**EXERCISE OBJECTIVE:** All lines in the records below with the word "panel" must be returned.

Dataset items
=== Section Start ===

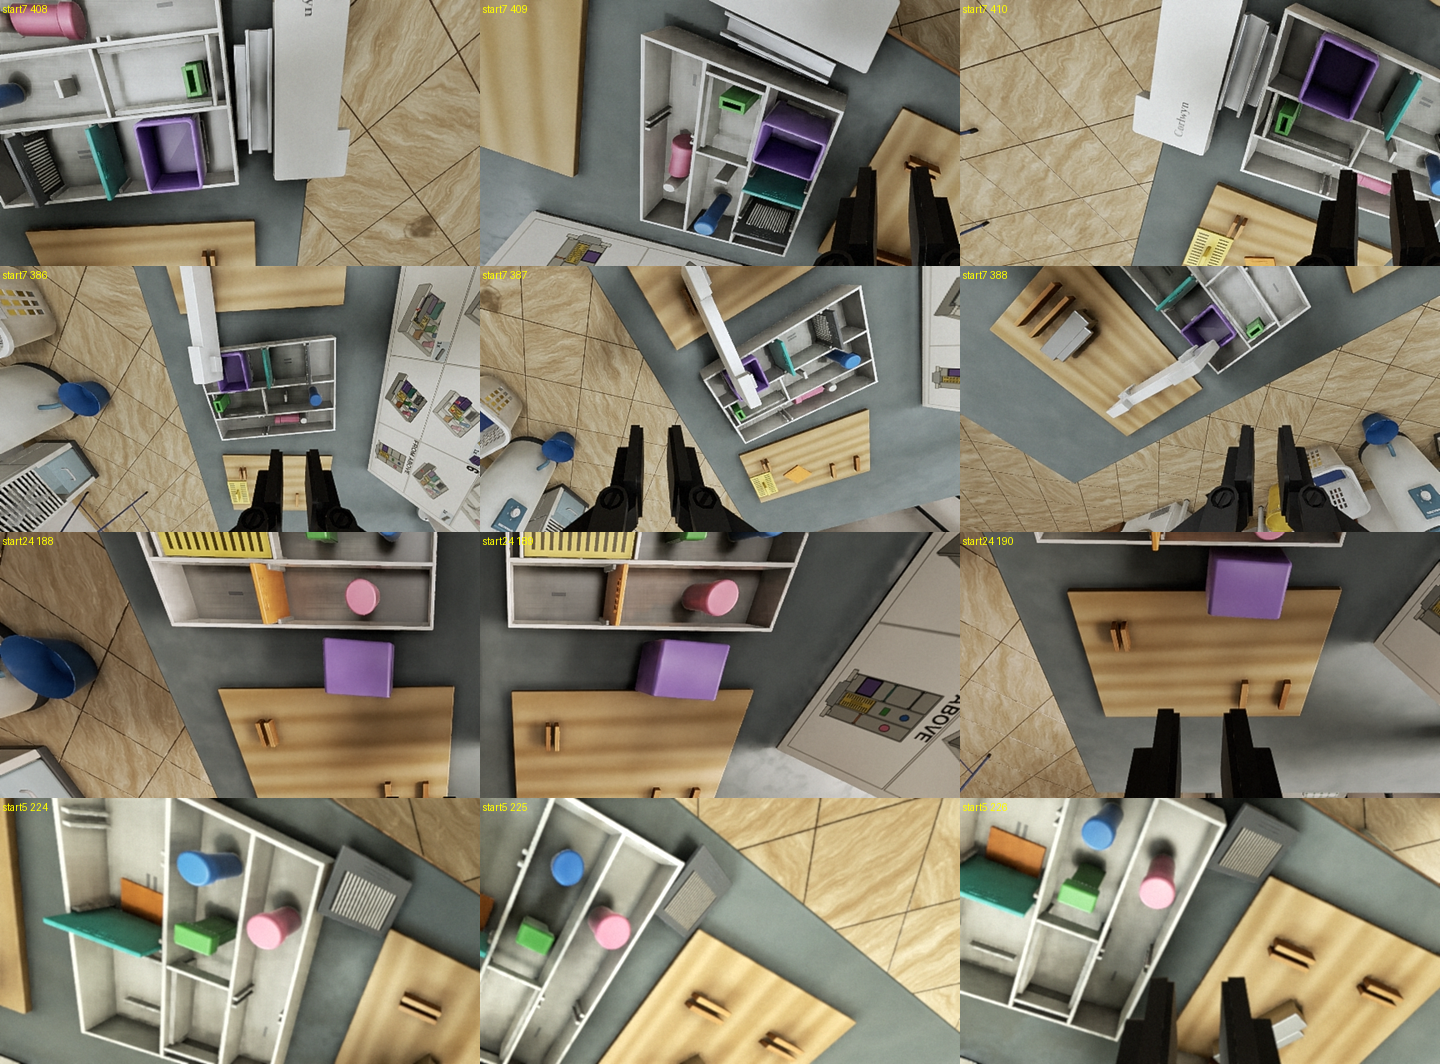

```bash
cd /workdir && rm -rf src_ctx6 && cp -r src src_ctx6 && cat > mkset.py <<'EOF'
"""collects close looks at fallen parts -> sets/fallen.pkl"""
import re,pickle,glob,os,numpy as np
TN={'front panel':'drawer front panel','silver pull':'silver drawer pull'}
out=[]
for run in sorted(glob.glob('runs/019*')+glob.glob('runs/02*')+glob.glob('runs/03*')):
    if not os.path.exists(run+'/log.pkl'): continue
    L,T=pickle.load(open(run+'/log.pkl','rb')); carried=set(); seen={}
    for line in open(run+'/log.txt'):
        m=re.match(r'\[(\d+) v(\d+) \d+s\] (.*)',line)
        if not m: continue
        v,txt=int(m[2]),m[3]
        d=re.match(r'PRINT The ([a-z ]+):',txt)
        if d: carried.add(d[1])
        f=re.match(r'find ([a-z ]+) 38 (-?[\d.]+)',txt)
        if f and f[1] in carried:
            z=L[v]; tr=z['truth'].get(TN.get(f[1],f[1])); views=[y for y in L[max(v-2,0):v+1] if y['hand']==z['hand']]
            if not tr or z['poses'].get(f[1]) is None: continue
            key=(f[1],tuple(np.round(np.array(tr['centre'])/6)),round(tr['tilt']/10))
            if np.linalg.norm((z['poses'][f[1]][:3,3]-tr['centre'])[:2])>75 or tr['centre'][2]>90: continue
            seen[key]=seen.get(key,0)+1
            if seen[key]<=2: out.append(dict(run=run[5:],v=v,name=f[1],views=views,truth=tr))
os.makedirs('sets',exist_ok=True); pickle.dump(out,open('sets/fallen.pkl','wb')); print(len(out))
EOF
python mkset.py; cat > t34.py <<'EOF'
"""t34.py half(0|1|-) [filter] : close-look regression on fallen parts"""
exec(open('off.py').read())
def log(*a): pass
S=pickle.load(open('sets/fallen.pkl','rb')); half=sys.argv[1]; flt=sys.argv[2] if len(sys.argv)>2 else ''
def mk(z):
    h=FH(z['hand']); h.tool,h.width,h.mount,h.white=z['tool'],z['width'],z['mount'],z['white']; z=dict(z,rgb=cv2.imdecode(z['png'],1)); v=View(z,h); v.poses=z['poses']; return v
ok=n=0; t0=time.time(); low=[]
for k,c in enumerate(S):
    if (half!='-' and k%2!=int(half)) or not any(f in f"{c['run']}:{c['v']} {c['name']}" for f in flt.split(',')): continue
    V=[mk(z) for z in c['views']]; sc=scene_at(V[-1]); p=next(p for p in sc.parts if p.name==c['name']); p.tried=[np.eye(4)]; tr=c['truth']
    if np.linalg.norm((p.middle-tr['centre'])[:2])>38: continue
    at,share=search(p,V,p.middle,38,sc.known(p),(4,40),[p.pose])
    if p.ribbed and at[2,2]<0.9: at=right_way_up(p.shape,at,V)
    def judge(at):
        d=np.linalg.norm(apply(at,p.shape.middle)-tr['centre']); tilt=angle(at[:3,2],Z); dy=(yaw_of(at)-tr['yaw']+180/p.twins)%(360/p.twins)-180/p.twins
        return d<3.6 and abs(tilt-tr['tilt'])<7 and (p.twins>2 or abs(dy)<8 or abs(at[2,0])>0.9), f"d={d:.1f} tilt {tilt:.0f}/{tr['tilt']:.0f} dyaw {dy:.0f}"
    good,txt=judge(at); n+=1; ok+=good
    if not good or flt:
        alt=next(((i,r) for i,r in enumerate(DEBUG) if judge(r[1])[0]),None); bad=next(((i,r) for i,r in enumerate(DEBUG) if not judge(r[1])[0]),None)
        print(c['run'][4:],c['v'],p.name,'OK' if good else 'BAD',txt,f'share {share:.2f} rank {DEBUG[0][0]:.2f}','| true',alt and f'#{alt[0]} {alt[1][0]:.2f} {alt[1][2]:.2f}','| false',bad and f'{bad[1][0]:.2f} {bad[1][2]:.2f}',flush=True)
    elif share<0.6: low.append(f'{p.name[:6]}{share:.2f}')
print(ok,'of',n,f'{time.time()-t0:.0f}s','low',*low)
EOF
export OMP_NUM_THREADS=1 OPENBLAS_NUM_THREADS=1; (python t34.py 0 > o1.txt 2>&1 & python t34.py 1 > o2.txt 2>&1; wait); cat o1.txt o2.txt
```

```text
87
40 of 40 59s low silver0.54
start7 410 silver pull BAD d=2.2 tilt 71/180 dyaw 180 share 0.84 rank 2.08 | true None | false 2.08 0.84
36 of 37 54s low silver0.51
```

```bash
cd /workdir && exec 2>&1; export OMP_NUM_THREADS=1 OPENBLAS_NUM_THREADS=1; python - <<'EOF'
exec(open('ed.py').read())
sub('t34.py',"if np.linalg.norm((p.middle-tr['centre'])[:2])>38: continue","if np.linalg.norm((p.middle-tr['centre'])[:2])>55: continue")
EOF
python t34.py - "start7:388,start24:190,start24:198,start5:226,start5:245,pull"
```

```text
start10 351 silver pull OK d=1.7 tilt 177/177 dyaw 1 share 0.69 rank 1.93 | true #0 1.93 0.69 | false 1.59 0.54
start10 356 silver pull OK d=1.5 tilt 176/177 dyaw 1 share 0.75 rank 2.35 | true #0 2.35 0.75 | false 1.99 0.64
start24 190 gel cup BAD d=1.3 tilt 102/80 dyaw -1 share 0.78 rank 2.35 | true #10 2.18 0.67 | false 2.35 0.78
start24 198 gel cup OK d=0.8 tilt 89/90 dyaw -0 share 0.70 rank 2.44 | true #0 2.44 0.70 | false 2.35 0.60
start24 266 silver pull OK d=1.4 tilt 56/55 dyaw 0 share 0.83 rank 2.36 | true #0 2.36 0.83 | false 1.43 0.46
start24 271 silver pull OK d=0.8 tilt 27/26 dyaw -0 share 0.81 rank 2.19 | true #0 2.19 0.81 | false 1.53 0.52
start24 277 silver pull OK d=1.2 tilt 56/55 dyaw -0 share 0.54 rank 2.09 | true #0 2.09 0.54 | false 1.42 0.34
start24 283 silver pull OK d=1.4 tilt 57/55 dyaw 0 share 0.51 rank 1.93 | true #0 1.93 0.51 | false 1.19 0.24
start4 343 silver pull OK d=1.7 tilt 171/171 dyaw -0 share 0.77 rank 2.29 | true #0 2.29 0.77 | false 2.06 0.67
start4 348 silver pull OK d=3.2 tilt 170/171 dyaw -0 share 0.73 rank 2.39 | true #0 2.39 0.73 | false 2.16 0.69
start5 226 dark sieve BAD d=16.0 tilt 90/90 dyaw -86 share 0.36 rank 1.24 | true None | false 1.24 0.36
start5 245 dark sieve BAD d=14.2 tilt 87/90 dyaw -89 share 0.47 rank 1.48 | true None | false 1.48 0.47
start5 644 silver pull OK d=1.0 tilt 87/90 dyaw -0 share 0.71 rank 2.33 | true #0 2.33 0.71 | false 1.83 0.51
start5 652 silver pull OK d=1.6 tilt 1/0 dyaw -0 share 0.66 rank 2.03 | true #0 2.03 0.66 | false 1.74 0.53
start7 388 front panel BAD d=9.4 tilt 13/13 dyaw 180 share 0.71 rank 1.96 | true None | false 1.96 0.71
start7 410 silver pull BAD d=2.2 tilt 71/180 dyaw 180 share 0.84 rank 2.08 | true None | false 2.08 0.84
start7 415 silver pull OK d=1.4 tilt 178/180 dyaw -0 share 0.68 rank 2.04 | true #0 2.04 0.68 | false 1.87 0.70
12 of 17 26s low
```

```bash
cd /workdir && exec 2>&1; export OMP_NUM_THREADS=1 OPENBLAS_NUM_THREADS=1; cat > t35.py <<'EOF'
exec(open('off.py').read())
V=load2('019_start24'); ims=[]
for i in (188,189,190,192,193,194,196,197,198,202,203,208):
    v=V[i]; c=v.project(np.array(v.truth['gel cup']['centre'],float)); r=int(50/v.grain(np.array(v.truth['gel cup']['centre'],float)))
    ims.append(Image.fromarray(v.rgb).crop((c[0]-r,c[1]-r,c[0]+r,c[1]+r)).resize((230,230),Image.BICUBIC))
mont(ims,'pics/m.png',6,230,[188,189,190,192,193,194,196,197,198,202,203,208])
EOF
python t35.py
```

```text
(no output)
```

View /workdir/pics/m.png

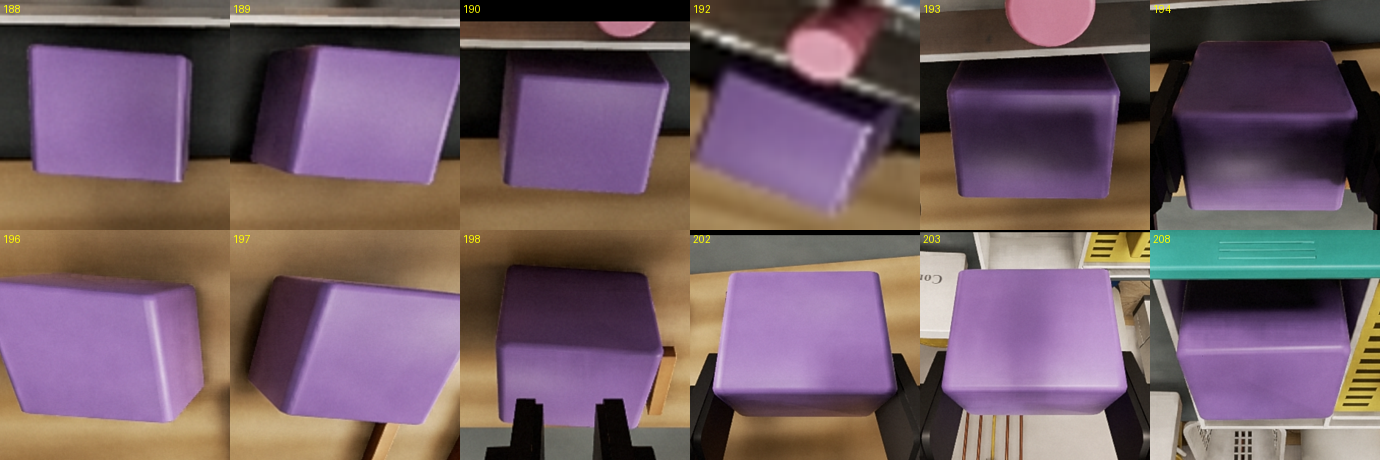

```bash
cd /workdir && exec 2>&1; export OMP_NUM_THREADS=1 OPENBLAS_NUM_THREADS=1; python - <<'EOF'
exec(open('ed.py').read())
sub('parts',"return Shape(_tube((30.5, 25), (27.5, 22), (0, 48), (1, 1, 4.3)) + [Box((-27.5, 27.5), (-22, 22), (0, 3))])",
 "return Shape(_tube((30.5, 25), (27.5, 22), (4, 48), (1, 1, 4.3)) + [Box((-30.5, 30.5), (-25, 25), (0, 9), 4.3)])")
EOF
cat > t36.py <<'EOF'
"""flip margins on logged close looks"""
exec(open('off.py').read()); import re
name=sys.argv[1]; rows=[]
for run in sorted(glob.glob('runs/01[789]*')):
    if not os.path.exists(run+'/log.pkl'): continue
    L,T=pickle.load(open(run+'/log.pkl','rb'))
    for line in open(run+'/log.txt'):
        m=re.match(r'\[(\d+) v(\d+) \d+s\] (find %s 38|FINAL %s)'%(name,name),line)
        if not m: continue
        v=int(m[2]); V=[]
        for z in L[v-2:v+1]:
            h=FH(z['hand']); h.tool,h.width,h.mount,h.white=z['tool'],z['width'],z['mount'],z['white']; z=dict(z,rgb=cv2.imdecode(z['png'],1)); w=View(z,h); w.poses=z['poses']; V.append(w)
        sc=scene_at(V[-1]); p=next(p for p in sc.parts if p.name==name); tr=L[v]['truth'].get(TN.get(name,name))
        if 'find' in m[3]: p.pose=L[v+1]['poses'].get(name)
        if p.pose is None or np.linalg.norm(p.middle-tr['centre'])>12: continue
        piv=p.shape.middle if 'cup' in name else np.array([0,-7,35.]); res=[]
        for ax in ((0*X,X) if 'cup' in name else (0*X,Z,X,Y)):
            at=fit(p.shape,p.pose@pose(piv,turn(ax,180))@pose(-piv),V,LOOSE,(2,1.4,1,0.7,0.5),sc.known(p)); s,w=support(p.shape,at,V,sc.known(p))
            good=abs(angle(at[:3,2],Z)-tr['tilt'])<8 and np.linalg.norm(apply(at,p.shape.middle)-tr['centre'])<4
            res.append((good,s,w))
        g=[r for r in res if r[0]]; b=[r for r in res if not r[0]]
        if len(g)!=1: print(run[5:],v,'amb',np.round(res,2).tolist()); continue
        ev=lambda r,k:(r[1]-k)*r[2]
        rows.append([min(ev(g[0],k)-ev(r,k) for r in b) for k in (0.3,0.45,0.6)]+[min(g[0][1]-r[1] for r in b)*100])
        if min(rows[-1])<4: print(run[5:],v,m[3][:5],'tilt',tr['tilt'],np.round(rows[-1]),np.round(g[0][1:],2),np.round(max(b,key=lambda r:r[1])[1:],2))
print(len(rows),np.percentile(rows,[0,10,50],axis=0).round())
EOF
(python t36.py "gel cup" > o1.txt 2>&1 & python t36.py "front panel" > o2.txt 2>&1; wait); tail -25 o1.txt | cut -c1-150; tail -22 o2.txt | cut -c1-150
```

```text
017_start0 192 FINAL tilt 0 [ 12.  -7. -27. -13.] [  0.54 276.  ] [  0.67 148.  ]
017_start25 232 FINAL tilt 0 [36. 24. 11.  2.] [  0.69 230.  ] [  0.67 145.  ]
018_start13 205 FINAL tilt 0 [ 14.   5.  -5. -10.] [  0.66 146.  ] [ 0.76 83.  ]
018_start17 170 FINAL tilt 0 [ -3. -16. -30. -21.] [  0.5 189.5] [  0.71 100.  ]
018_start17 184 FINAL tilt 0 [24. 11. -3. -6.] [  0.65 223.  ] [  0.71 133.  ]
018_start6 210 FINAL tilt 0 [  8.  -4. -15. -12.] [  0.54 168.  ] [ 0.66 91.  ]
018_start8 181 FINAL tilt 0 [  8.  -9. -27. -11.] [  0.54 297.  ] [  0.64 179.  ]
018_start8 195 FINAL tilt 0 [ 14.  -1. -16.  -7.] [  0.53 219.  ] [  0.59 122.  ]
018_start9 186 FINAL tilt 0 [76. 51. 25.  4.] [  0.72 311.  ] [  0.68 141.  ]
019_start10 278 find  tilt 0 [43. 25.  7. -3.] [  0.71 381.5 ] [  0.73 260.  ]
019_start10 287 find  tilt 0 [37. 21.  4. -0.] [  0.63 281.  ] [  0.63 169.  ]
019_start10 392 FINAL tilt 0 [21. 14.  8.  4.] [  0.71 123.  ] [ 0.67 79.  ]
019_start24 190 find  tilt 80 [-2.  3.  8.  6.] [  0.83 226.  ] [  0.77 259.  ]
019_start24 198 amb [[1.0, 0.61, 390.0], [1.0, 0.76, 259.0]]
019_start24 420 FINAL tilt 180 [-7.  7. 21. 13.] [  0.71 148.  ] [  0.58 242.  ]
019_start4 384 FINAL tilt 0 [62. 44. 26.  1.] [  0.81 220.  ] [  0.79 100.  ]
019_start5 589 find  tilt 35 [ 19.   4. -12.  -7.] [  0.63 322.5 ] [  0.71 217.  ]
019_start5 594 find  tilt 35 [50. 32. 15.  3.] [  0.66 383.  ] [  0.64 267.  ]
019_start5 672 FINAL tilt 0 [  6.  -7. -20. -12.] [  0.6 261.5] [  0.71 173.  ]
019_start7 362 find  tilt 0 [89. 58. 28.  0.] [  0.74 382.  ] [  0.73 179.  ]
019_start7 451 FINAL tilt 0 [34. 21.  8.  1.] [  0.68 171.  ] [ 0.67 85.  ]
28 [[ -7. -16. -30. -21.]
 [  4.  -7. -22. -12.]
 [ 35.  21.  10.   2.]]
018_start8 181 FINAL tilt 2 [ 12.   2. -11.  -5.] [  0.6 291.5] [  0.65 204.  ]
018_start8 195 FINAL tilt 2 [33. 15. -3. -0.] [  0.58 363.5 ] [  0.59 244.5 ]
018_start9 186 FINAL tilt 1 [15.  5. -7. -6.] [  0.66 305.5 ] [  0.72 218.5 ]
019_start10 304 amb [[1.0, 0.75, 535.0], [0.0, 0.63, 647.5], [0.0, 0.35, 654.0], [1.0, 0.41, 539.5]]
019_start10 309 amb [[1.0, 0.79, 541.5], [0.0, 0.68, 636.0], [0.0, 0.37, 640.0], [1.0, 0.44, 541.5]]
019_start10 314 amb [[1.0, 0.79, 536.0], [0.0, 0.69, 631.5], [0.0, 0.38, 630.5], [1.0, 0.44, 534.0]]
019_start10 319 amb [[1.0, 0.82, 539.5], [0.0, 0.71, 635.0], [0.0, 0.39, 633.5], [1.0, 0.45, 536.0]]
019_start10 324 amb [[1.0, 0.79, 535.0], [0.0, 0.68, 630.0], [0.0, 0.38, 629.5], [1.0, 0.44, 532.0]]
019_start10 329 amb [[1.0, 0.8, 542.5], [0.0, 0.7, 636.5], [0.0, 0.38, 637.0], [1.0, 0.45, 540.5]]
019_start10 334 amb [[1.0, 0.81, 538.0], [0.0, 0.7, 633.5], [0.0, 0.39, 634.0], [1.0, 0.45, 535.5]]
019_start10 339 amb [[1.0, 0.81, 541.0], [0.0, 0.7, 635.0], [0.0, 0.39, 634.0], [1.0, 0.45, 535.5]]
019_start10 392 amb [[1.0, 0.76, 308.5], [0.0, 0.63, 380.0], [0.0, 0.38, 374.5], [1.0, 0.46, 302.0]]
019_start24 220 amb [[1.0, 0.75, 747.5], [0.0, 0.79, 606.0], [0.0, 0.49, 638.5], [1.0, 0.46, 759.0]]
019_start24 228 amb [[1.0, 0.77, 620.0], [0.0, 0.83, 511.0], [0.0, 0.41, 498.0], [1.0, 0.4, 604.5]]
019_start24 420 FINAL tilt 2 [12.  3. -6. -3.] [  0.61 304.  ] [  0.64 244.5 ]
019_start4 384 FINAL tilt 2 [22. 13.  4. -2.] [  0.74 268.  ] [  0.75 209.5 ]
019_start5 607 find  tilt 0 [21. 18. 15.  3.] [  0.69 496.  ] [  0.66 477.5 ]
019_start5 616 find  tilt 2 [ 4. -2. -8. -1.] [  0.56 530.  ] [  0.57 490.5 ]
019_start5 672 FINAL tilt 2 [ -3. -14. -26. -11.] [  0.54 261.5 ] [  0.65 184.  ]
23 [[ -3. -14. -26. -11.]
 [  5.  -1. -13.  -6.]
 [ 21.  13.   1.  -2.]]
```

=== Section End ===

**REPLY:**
TN={'front panel':'drawer front panel','silver pull':'silver drawer pull'}
start7 388 front panel BAD d=9.4 tilt 13/13 dyaw 180 share 0.71 rank 1.96 | true None | false 1.96 0.71
(python t36.py "gel cup" > o1.txt 2>&1 & python t36.py "front panel" > o2.txt 2>&1; wait); tail -25 o1.txt | cut -c1-150; tail -22 o2.txt | cut -c1-150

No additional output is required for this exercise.